Large Operating Company and Subsidiary Exemptions Under the CTA
By: Anthony Paesano, Esq.***
The Corporate Transparency Act (CTA) is here to stay, despite voices to the contrary. As such, both lawyers and accounting practitioners should pay close heed heading into the summer of 2024. As an attorney practicing primarily in corporate governance and real estate development and construction, the most common questions coming across my desk are, “Am I exempt as a large operating company?” and “How do I deal with single purpose entities or pledgor entities in our real estate developments?” While this article addresses these issues at the surface level, it is imperative for all companies to seek guidance from their attorneys or accountants, and specialists in the growing field of CTA compliance.
Large Operating Company Exemption
An entity qualifies under this exemption, and thus does not have to report with FinCEN, if it meets each of the following three criteria:
(a) Employee Test. A large operating company must employ “more than 20 full-time employees in the United States.” In assessing whether an individual is an “employee,” FinCEN relies on 26 CFR 54.4980H-3, which states that an individual is a full-time employee if that person provides at last 30 hours/week of services, or 130 hours/month, to the employer, but what is not clear in the guidance is the determination date for such calculation, i.e., at the end of the calendar year, time of reporting, or at the end of the month just prior to reporting? Employers are cautioned not to consolidate employee headcounts across affiliated entities, irrespective of whether such entities are sister companies, members of a consolidated group or where the entity is wholly-owned. Entities providing managed services to reporting companies, such as CTA Compliance Advisors (www.goctac.com) has advised in favor of the “out of an abundance of caution” approach in determining the number of employees, at any given time, for the prior year, consistent with the Gross Income Test, as set forth below.
(b) Physical Presence Test.
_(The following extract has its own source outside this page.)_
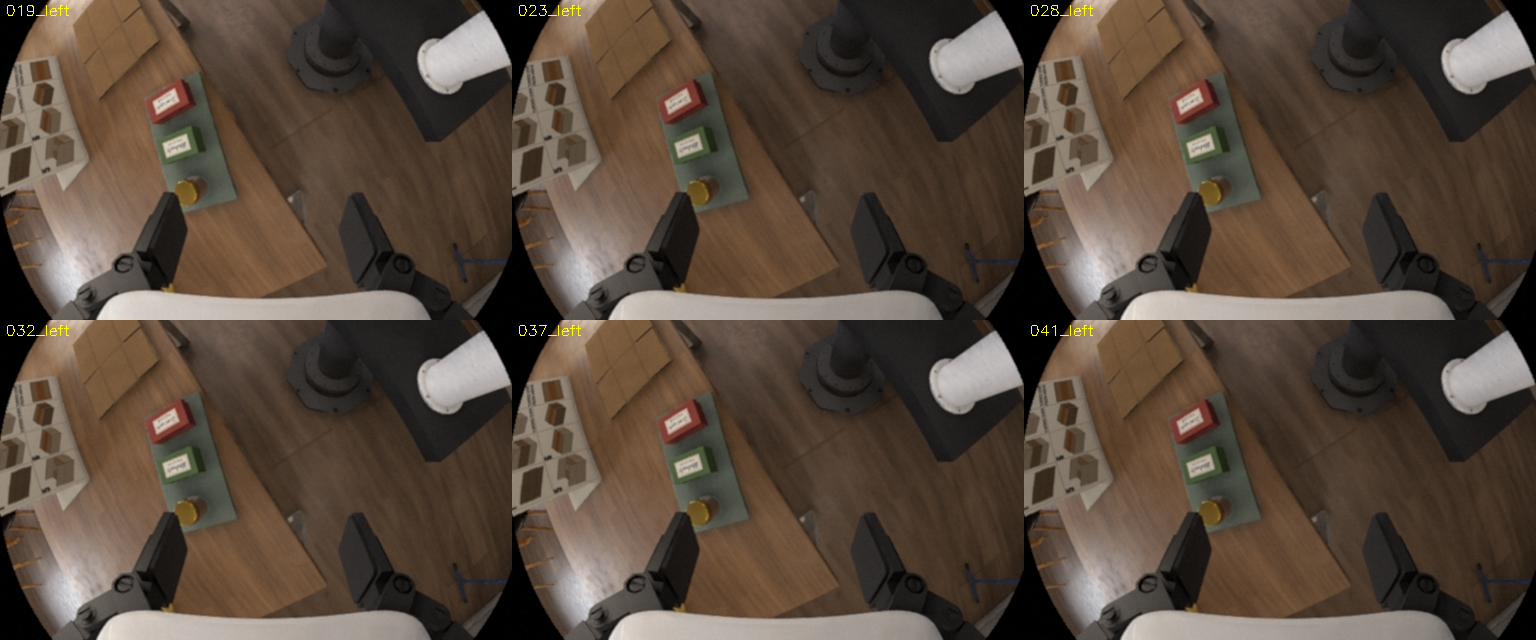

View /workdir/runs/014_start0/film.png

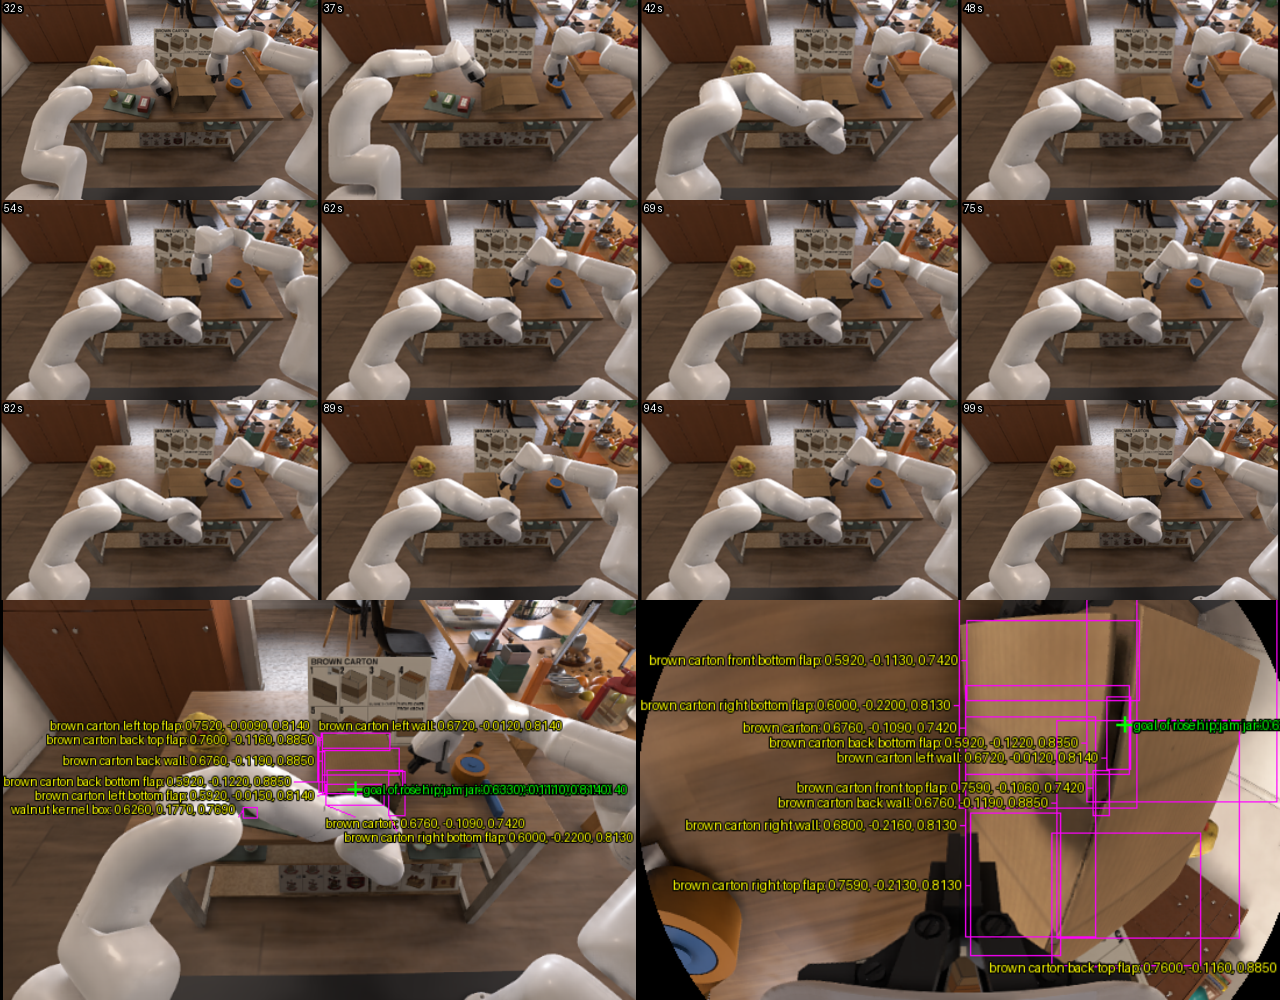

A large reporting company needs to operate at a “…physical office within the United States” which is either owned or leased, and distinct from the place of business of any other affiliate. It would not surprise the author if practitioners representing companies that would otherwise fall within this exemption to enter into written lease or sub-lease agreements with its own parent or subsidiary entities; however, as with any government regulation, further guidance eliminating this “lease loophole” is undoubtedly around the corner.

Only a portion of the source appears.